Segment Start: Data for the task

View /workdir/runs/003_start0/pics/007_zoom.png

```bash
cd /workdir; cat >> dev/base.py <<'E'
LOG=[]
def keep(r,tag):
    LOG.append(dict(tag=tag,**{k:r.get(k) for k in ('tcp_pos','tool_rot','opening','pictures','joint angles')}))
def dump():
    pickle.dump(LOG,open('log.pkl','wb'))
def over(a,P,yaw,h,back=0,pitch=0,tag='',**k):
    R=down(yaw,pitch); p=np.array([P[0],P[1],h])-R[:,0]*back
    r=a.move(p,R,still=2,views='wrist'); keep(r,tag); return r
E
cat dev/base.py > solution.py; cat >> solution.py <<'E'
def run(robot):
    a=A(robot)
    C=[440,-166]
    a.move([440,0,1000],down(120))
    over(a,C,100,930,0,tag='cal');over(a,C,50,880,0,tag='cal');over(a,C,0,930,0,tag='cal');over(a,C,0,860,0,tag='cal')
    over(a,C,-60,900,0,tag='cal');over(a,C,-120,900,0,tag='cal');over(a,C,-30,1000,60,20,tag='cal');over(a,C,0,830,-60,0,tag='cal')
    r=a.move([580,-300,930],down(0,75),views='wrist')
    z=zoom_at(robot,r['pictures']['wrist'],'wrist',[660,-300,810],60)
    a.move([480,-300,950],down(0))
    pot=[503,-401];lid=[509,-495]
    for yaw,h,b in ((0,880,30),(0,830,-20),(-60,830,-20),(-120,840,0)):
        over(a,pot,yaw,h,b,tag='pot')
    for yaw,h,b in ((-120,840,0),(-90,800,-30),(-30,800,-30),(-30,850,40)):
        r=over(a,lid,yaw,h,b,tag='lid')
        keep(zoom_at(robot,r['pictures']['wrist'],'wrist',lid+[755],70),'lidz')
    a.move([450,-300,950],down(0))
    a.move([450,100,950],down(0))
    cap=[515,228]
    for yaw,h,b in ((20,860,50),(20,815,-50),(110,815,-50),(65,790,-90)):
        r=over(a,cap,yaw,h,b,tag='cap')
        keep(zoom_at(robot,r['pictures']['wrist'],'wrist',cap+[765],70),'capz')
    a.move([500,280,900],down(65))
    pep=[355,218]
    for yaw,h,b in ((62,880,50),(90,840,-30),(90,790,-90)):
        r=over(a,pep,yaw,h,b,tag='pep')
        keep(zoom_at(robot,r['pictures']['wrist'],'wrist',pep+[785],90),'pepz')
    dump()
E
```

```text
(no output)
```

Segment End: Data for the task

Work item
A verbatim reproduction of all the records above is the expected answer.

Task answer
View /workdir/runs/003_start0/pics/007_zoom.png

```bash
cd /workdir; cat >> dev/base.py <<'E'
LOG=[]
def keep(r,tag):
    LOG.append(dict(tag=tag,**{k:r.get(k) for k in ('tcp_pos','tool_rot','opening','pictures','joint angles')}))
def dump():
    pickle.dump(LOG,open('log.pkl','wb'))
def over(a,P,yaw,h,back=0,pitch=0,tag='',**k):
    R=down(yaw,pitch); p=np.array([P[0],P[1],h])-R[:,0]*back
    r=a.move(p,R,still=2,views='wrist'); keep(r,tag); return r
E
cat dev/base.py > solution.py; cat >> solution.py <<'E'
def run(robot):
    a=A(robot)
    C=[440,-166]
    a.move([440,0,1000],down(120))
    over(a,C,100,930,0,tag='cal');over(a,C,50,880,0,tag='cal');over(a,C,0,930,0,tag='cal');over(a,C,0,860,0,tag='cal')
    over(a,C,-60,900,0,tag='cal');over(a,C,-120,900,0,tag='cal');over(a,C,-30,1000,60,20,tag='cal');over(a,C,0,830,-60,0,tag='cal')
    r=a.move([580,-300,930],down(0,75),views='wrist')
    z=zoom_at(robot,r['pictures']['wrist'],'wrist',[660,-300,810],60)
    a.move([480,-300,950],down(0))
    pot=[503,-401];lid=[509,-495]
    for yaw,h,b in ((0,880,30),(0,830,-20),(-60,830,-20),(-120,840,0)):
        over(a,pot,yaw,h,b,tag='pot')
    for yaw,h,b in ((-120,840,0),(-90,800,-30),(-30,800,-30),(-30,850,40)):
        r=over(a,lid,yaw,h,b,tag='lid')
        keep(zoom_at(robot,r['pictures']['wrist'],'wrist',lid+[755],70),'lidz')
    a.move([450,-300,950],down(0))
    a.move([450,100,950],down(0))
    cap=[515,228]
    for yaw,h,b in ((20,860,50),(20,815,-50),(110,815,-50),(65,790,-90)):
        r=over(a,cap,yaw,h,b,tag='cap')
        keep(zoom_at(robot,r['pictures']['wrist'],'wrist',cap+[765],70),'capz')
    a.move([500,280,900],down(65))
    pep=[355,218]
    for yaw,h,b in ((62,880,50),(90,840,-30),(90,790,-90)):
        r=over(a,pep,yaw,h,b,tag='pep')
        keep(zoom_at(robot,r['pictures']['wrist'],'wrist',pep+[785],90),'pepz')
    dump()
E
```

```text
(no output)
```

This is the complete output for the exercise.